It’s a suitably strange conclusion to a bizarre case.
Bryson Dewberry had filed a suit against Chang Ho Yi, a liquor store owner who’d shot Dewberry in the face after after he’d shoplifted a bottle of Grey Goose vodka.
Now, a jury has determined that Yi was only 35 percent responsible for the incident — so Dewberry will receive nothing.
The original episode popped off in Colorado Springs, Colo., in October 2010. According to the lawsuit reported by the Colorado Springs Gazette, Dewberry snatched some Grey Goose and ran to car parked nearby. Yi took off after him, armed with a .357 revolver, and opened fire, striking Dewberry as he sat in the backseat of the vehicle.
The bullet traced a path from his torso to his jaw before blowing a hole through his cheek. Cops said the bullet eventually wound up in the leg of a passenger, age 17.

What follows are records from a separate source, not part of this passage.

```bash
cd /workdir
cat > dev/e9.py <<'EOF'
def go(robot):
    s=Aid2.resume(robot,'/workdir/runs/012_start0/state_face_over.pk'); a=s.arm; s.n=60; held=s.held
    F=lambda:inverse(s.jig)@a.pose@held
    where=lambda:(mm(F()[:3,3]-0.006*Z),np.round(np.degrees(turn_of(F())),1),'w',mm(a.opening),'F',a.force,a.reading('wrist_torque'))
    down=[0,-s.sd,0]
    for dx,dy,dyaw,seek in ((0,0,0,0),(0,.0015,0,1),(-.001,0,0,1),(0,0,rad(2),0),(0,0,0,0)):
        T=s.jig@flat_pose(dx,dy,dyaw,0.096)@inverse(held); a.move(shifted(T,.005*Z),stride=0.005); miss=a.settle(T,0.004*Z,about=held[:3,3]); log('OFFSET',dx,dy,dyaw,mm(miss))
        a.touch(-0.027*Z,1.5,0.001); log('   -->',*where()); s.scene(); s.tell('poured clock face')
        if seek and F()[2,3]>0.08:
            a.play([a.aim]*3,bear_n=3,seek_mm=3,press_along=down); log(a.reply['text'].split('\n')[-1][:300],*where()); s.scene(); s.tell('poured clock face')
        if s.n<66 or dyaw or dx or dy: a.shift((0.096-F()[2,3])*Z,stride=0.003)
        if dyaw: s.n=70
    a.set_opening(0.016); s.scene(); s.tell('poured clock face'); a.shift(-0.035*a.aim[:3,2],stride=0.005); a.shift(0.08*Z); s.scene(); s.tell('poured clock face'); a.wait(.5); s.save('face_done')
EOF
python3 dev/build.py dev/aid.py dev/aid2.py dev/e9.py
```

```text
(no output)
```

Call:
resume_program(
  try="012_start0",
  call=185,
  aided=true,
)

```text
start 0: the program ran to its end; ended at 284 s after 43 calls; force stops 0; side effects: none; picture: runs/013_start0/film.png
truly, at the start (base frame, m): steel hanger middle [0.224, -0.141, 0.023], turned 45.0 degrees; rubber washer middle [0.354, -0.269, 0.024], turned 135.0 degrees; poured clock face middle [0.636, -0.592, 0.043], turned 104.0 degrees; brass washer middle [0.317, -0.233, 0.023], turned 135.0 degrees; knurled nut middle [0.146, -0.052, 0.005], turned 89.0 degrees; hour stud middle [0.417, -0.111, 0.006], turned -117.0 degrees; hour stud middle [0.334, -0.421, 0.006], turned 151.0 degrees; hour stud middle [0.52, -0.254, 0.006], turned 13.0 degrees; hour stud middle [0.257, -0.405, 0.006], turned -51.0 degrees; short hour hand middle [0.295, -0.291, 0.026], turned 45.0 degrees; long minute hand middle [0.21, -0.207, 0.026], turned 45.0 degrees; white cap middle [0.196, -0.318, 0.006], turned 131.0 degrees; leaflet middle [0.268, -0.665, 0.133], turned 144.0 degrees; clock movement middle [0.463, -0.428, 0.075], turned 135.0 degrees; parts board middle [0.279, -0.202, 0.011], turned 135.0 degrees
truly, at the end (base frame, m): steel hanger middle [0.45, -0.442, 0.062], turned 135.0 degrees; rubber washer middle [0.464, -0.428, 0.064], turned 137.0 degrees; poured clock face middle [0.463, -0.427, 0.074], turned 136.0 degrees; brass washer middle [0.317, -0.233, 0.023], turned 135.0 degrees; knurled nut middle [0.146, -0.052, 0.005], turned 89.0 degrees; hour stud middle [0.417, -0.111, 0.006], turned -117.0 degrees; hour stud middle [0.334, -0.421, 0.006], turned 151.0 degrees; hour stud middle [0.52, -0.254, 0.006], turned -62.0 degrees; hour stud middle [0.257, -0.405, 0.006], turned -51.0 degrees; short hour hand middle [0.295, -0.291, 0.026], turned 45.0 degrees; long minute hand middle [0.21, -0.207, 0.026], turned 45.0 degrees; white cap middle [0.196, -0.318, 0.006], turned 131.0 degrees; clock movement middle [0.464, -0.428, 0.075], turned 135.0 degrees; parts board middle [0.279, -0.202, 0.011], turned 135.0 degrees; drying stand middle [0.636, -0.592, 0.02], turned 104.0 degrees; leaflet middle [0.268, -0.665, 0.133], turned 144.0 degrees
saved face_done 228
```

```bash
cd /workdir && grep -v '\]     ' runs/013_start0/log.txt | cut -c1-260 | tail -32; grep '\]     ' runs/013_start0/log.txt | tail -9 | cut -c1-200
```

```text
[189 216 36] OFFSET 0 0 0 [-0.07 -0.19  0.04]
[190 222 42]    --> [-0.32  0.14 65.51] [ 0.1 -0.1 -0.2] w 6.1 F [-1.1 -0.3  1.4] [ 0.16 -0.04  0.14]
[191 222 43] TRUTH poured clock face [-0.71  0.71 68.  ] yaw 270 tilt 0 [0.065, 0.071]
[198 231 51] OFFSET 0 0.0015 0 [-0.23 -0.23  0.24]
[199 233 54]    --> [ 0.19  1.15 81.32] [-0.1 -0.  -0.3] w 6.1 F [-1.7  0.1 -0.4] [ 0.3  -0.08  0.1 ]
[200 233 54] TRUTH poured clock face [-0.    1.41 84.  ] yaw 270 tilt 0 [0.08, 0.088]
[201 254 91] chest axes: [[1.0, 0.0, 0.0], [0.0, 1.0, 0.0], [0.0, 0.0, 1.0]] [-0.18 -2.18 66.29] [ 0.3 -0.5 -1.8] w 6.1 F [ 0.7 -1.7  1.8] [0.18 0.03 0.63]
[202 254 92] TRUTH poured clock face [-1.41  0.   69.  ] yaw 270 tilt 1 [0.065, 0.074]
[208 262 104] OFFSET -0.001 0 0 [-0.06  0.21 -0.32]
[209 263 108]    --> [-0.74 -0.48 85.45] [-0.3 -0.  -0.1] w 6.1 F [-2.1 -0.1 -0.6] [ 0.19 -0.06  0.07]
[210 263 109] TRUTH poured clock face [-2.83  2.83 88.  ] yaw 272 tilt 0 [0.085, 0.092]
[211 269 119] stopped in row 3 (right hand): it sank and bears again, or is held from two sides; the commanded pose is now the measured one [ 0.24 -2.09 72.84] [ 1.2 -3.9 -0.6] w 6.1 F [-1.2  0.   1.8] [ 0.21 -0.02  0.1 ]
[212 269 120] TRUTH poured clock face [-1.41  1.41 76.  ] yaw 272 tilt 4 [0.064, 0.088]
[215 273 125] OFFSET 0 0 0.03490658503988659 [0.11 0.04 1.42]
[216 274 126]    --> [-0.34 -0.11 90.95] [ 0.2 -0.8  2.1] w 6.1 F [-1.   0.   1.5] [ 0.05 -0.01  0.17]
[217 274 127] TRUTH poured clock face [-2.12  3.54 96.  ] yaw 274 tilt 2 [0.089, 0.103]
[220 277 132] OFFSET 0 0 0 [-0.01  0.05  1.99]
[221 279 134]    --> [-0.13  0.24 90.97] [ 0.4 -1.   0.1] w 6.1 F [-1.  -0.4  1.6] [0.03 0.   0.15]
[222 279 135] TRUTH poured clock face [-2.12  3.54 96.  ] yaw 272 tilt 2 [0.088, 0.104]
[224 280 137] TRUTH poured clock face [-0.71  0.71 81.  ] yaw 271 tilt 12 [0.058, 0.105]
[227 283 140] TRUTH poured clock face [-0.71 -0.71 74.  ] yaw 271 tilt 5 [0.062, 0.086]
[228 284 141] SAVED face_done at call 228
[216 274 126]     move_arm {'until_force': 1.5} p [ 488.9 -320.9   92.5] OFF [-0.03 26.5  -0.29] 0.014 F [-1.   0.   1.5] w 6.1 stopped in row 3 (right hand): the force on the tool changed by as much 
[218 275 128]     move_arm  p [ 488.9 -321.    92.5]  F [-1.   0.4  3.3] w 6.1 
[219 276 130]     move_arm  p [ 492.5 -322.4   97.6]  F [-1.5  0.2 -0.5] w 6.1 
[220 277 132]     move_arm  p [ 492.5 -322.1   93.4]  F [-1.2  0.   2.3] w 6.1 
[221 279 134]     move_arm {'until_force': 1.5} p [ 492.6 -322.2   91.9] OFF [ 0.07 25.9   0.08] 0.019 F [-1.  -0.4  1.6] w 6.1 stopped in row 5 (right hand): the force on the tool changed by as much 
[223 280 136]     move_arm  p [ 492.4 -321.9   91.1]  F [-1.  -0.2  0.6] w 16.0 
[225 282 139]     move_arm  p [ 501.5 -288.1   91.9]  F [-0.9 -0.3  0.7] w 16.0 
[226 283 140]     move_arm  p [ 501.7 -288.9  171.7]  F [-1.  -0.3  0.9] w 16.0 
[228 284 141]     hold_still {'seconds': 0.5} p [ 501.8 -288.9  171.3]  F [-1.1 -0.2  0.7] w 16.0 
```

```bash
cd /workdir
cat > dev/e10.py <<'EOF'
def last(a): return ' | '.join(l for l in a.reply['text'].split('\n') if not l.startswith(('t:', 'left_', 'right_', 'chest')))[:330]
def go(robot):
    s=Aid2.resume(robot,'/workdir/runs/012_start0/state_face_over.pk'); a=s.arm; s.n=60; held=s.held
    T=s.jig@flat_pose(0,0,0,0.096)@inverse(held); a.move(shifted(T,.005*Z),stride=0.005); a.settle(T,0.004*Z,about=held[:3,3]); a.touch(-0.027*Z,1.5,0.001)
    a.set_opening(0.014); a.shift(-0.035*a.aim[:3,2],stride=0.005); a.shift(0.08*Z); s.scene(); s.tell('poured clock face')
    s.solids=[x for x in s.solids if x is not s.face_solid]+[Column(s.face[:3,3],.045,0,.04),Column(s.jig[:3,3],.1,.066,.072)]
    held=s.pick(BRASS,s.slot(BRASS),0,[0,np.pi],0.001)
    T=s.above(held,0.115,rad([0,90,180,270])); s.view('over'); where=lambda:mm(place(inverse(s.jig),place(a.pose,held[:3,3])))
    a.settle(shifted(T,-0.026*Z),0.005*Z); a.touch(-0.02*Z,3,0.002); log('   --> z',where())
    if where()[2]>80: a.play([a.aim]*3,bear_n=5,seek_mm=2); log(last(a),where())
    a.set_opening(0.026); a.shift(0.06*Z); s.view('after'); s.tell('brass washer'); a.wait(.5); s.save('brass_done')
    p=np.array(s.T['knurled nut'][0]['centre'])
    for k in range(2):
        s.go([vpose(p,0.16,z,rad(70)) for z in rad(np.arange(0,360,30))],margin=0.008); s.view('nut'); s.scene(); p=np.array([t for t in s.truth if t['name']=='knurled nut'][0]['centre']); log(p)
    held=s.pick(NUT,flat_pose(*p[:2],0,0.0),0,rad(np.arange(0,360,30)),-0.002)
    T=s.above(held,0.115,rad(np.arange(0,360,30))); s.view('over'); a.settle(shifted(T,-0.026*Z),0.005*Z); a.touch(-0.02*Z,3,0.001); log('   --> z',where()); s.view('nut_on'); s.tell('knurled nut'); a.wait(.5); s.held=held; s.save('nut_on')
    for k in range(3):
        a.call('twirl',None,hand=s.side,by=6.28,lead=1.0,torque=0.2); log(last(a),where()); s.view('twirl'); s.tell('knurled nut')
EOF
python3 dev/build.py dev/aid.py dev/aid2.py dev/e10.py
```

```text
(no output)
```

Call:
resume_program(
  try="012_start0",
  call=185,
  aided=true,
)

Afterward, Yi didn’t report the shooting: the police only learned about it after Dewberry and the teenager showed up at an area hospital and told their side of the tale.
When investigators questioned Yi, he initially claimed not to know anything about such an incident and insisted that he couldn’t have taken part in it anyhow because he didn’t have a firearm.
Investigators caught Yi in several lies and prosecutors subsequently charged him with attempted murder because the state’s Make My Day law permits business owners and homeowners to shoot in self-defense, but not if they’re under no personal threat and are simply protecting their property.
Once the facts of the case were shared with a grand jury, though, the El Paso District Attorney’s Office decided against charging him because of the difficulty involved in winning a conviction under such cloudy circumstances.
In a later interview, Yi told the Gazette he’d initially lied to the cops because he thought they were on Dewberry’s side — and besides, he’d hit his head and didn’t really know what he was doing while pulling the trigger.